Saturday, June 12, 2010

Food critic who changed British habits dies

LONDON - Egon Ronay, the food critic credited with transforming eating habits in Britain with his ground-breaking restaurant guides, died Saturday aged 94, a close friend said.

The Hungarian emigree published his first guide in 1957 and over the next few decades became a British institution, dubbed the "godfather of gastronomy" by The Times newspaper, as well as one of the world's most famous reviewers.

His criticisms helped raise restaurant standards throughout the 1960s, 1970s and 1980s -- and by transforming people's expectations, they were credited with causing a revolution in British eating habits.

Ronay had been ill for a number of weeks and died early Saturday at his home in Berkshire, southeast England, close friend and broadcaster Nick Ross said. His wife Barbara and daughters Edina and Esther were by his side.

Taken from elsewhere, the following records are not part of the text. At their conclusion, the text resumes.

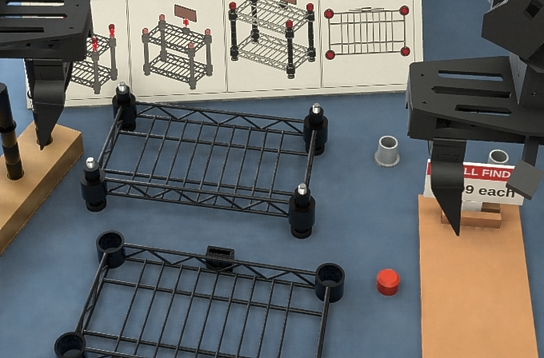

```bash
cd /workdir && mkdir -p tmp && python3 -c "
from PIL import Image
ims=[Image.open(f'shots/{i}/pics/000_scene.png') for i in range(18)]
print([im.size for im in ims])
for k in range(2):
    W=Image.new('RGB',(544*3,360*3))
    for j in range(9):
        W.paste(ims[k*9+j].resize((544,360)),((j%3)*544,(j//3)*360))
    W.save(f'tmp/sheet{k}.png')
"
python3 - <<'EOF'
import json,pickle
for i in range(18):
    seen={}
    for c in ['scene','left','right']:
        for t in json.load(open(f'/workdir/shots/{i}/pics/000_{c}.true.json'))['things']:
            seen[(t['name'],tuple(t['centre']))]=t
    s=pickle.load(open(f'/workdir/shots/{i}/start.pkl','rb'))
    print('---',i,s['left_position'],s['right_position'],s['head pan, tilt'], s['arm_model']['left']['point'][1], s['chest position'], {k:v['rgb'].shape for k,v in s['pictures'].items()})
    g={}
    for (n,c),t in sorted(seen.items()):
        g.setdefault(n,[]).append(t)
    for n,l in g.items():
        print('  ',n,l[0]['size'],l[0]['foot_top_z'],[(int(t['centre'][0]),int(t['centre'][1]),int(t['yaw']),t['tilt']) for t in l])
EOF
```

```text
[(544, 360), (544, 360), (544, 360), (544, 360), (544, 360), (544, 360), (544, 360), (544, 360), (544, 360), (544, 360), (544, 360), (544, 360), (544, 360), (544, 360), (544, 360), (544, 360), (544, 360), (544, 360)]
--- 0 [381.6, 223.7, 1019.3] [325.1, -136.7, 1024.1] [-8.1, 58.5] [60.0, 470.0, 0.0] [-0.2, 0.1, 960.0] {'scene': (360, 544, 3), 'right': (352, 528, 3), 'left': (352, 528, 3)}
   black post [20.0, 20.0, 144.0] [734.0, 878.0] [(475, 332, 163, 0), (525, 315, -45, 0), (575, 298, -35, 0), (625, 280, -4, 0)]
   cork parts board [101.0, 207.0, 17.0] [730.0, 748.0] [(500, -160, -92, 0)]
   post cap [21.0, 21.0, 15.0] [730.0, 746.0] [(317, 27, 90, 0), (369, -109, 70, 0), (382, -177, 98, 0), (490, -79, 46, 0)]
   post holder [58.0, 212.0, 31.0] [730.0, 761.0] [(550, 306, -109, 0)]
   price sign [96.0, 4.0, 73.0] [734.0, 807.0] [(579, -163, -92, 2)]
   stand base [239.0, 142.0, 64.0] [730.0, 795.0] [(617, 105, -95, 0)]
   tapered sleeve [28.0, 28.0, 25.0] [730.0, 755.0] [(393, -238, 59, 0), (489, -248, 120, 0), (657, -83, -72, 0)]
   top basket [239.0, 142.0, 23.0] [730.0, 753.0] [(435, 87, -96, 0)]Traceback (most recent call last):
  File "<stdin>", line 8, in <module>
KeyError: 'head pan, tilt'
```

"Right up until his death, even young chefs regarded him as the monarch," said Ross, who said he had known the critic for about 15 or 20 years.

"He was a tiny man but had no airs and graces about him and yet he was almost fawned upon by restaurateurs right up until his last illness."

Ronay was the son of a prominent restauranteur in Budapest but the business collapsed in World War II and he fled communist Hungary for London, arriving here penniless in 1946. He never saw his father again and his mother only once.

Using his family connections, he found work managing restaurants and finally set up his own place in the upmarket London district of Knightsbridge.

Amid despair over the state of catering in post-war Britain -- in one interview he recalled the memory of a communal teaspoon attached to string in the tea-room of a London station -- he began his mission to change its ways.

Ronay was never afraid of holding back his views and enraged the French several years ago by suggesting that British "gastropubs" were now at least equal or even better than the finest French bistros.

"Obviously, French bistros and their staff could learn a very great deal from our gastropubs... your bill will be much smaller (and) the portions can be huge," he wrote in the foreword to his 2006 guide.